5 is a linear motor 30a according to another embodiment of the present invention, the configuration of the other parts other than the shape of the side yoke 44a and a portion for fixing the side yoke 44a is linear motor 30 shown in FIG. ) And the same structure. A dovetail fitting groove 41 is provided in the support 40a of the support 36a. The side yoke 44a may have a trapezoidal cross section and fit into the dovetail fitting groove 41. Then, the side yoke 44a can be fixed. The support of this shape can be manufactured by aluminum extrusion. And yoke is put in after extrusion process. In addition to this method, when the aluminum support is extruded while feeding the prepared yoke and moving in accordance with the extrusion speed of the aluminum support to pass through the extrusion mold, the yoke fitting operation may be performed simultaneously with the operation of preparing the support.

In the embodiment shown in Fig. 5, the yoke 44a must be pushed in the longitudinal direction. In order to improve the assemblability, the support body 36a is provided with a fixing piece 43b. The fixing piece 43b and the fixing table 40b are provided with triangular grooves. When the fixing piece 43b is fixed to the fixing table 40a, the dovetail fitting groove 41b as shown in FIG. 5 is provided. To fix the side yoke 44b, the side yoke 44b is first inserted into the holder 40b, and the fixing piece 43b is positioned thereon and fastened with a bolt. In this way, assemblability is improved. The bolt can also be fastened directly to the yoke at the positions and directions indicated by arrows 431 and 432.
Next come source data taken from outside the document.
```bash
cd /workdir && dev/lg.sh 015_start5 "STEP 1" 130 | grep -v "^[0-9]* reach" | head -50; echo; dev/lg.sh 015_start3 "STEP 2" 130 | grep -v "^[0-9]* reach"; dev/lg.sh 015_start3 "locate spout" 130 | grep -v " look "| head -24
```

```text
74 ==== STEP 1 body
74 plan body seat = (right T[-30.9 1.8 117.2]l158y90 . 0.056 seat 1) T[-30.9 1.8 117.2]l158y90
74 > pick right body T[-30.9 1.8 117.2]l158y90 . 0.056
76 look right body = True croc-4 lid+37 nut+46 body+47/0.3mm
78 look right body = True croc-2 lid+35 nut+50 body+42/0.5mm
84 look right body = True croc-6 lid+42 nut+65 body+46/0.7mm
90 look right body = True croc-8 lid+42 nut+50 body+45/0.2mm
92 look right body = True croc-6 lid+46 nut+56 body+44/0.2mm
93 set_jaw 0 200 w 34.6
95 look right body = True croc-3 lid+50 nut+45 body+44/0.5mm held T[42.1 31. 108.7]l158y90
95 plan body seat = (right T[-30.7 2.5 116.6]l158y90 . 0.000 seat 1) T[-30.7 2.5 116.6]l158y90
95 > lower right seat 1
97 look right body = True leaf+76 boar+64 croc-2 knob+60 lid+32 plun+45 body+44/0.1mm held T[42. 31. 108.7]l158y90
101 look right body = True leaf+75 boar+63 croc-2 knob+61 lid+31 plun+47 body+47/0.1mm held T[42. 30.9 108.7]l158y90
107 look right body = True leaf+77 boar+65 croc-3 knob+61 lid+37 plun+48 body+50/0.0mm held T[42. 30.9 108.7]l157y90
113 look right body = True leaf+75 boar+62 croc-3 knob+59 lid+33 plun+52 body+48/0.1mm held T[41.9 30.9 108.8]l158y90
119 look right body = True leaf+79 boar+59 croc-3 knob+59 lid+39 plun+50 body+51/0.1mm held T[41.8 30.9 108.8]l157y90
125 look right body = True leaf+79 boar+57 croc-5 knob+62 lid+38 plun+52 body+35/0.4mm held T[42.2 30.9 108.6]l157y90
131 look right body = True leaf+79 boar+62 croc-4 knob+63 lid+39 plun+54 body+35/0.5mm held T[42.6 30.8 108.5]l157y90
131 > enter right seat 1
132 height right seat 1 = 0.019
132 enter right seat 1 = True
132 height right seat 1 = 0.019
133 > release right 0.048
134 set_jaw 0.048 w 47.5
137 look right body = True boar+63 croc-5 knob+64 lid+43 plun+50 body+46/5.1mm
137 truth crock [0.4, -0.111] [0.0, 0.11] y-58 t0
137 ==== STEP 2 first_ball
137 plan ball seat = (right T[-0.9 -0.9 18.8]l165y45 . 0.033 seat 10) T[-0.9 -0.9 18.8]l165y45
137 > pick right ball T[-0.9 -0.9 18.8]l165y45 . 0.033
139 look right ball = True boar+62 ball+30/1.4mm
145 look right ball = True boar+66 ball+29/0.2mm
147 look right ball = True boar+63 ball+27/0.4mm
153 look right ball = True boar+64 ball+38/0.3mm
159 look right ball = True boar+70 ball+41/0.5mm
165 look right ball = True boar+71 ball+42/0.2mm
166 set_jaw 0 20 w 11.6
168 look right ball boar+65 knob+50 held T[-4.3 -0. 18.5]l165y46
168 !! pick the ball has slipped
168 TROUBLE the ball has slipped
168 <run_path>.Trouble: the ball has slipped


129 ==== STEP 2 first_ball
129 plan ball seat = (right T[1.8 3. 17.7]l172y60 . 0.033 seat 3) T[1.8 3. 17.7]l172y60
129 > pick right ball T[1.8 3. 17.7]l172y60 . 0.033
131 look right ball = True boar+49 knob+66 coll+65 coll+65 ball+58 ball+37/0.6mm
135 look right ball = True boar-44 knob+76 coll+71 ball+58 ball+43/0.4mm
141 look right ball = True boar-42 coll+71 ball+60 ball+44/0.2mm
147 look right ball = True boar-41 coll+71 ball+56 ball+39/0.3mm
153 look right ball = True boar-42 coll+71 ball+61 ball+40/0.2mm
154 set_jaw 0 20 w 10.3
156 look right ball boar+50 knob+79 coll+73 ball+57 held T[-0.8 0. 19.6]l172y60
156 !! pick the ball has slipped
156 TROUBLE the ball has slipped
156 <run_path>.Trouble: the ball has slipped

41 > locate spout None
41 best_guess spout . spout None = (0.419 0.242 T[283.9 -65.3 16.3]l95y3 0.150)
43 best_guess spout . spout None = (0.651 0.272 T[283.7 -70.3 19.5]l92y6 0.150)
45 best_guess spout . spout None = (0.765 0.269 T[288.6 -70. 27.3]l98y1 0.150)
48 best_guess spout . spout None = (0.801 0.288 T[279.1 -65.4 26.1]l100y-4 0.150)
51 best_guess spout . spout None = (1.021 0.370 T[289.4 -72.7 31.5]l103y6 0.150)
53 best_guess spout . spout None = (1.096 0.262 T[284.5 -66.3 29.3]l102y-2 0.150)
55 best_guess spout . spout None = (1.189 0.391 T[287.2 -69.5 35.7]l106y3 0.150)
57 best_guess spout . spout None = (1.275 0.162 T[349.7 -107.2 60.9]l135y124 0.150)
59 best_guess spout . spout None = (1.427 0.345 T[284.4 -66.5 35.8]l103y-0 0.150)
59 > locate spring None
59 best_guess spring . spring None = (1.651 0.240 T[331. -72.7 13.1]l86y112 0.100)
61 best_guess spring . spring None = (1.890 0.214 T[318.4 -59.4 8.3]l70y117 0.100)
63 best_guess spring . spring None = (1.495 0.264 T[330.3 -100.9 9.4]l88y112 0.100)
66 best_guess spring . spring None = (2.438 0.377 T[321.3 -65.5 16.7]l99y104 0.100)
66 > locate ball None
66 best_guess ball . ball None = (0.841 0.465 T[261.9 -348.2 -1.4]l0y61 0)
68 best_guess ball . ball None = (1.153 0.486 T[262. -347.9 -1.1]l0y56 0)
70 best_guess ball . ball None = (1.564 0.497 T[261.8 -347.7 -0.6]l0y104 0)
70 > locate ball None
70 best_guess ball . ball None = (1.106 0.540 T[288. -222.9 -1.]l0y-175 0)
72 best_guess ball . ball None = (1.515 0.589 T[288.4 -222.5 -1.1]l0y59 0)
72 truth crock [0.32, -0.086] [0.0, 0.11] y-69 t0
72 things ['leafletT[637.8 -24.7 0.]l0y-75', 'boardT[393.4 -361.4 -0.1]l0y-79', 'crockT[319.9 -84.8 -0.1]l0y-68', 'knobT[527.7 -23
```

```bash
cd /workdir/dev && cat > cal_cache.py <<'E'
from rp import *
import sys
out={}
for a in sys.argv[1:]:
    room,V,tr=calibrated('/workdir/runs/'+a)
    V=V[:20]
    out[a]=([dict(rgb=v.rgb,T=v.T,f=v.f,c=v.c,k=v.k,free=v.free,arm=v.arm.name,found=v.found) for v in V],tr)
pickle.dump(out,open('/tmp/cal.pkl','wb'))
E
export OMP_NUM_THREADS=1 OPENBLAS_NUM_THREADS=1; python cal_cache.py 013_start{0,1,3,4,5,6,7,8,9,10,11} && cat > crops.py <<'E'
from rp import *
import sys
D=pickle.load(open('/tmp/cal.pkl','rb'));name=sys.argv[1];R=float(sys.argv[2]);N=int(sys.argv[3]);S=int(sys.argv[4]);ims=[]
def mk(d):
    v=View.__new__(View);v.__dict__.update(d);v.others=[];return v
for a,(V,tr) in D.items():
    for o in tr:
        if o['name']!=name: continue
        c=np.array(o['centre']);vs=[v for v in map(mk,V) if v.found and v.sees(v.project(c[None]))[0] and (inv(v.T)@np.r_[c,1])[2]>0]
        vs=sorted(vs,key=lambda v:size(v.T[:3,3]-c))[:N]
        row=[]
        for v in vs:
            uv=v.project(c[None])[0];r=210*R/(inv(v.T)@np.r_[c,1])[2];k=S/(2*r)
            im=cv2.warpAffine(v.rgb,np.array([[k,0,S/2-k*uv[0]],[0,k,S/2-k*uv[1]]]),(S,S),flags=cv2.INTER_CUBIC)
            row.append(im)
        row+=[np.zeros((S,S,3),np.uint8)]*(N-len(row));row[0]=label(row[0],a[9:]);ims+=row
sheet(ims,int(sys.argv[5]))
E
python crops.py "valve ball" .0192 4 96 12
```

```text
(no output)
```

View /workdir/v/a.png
Although the present invention has been described with reference to the above embodiments, the present invention is not limited thereto. Those skilled in the art will appreciate that modifications and variations can be made without departing from the spirit and scope of the present invention and that such modifications and variations also fall within the present invention.
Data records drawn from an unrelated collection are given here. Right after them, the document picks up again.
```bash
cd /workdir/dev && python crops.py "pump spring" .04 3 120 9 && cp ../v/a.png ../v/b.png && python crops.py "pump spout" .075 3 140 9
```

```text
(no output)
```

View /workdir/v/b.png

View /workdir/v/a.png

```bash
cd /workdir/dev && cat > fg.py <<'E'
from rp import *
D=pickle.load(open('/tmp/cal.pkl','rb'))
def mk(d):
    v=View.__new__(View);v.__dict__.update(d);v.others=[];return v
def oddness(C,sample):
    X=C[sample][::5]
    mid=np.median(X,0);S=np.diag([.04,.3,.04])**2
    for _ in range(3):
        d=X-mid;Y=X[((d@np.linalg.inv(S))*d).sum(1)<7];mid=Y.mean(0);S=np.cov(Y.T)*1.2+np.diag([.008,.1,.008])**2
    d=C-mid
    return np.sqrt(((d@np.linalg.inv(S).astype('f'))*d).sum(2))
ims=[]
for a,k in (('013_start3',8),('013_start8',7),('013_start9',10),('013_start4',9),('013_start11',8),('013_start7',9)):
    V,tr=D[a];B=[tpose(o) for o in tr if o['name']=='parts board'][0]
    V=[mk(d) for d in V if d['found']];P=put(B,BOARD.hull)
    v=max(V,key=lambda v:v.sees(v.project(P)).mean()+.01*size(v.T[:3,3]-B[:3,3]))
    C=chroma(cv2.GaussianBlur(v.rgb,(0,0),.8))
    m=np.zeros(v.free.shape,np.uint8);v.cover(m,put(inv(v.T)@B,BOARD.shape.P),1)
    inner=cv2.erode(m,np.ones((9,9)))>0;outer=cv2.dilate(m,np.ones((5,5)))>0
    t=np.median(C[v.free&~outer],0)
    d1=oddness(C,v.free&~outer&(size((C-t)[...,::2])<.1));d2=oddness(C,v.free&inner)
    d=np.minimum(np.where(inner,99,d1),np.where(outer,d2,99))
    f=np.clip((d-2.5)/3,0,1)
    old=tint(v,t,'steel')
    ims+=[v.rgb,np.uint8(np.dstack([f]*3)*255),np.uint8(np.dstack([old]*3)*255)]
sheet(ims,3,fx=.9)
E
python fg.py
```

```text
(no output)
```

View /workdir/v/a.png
According to the configuration of the present invention as described above, since unnecessary portions (parts of H1, H1 'and H2') of the yoke are removed, the size (particularly, the height) can be reduced. Therefore, the height of the motor can be lowered, and the stability of the movement is increased. Since the yoke does not have to support the force generated by the motor, the choice of yoke material is wider, and it is possible to use the one having excellent magnetic properties.

Claims (4)

In a linear motor having a movable part having a coil and a fixed part extending in a long direction along the moving direction of the movable part, The fixing part is a support and a two side yoke fixed to face each other and separated from each other, and a central yoke positioned between the two side yoke and spaced apart from each other and the two side yoke, By having permanent magnets attached to each of the two side yokes and the opposite side surfaces of the central yoke, each of which is disposed to change polarity along the longitudinal direction, A linear motor that exits one side yoke, passes through a central yoke, enters a side yoke on the other side, and then passes back through the center yoke to form a return flux to the one side yoke. delete The linear motor according to claim 1, wherein the side yoke has a trapezoidal cross section perpendicular to its longitudinal direction, and the support has a dovetail fitting groove into which the side yoke is fitted. The support of claim 1, wherein the support of the fixing part includes supporters facing each other, and the support further includes a fixing piece fixed to an end of the support, and the side yoke is coupled to the support by coupling the fixing piece. Set linear motor.